European data are exemplified in LADA in South Wales study, were the predictors of associations with increasing levels of GADA: younger age at presentation, increasing IA-2 concentration, decreasing C-peptide concentration, presence of other autoimmune disorders, lower BMI and increasing HbAlc [27]. Factors not statistically significant included: symptom at presentation, family history of diabetes and family history of other autoimmune disorders. Multivariate analysis revealed that, out of the above, higher GADA levels were associated with higher IA-2, higher HbA1c, younger age and lower BMI. Ethnic background was not included in the analysis as 98.4%of the sample population were Caucasian [27].

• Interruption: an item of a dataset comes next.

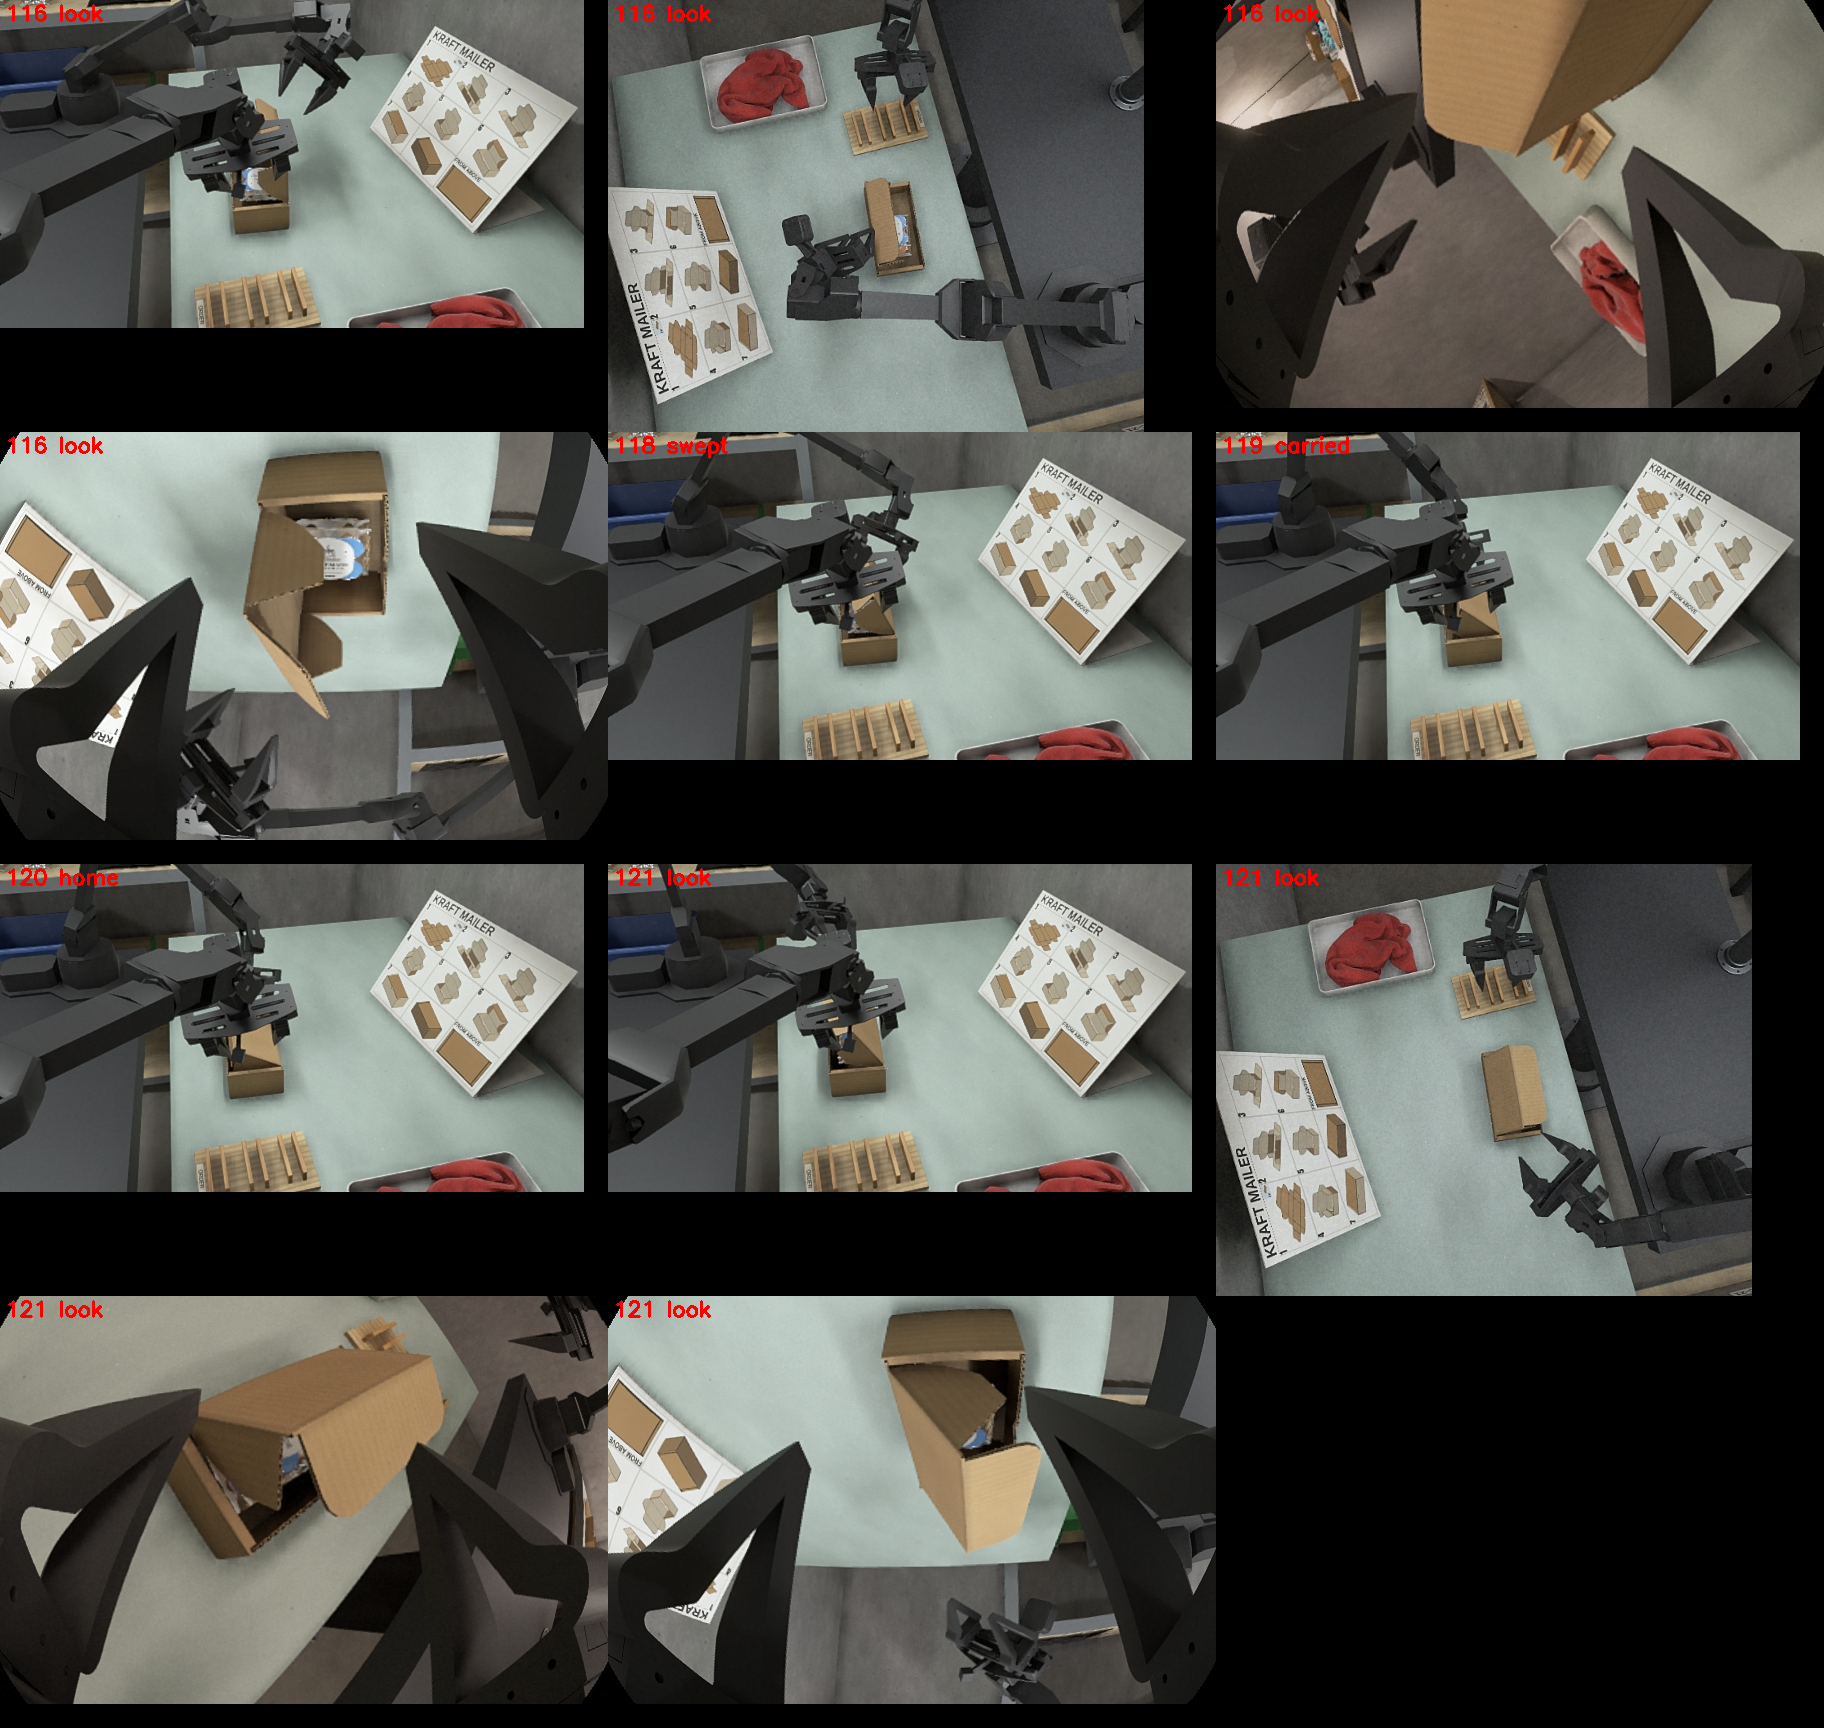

A quarter of adults diabetic in Iraq are GADA positive. GADA positivity means more likely to be normal weight diabetics and currently on insulin use.
The authors would like to acknowledge all the medical staff of Al-Faiha Specialized Diabetes, Endocrine and Metabolism Center (FDEMC).
The authors declare that there is no duality of interest associated with this manuscript.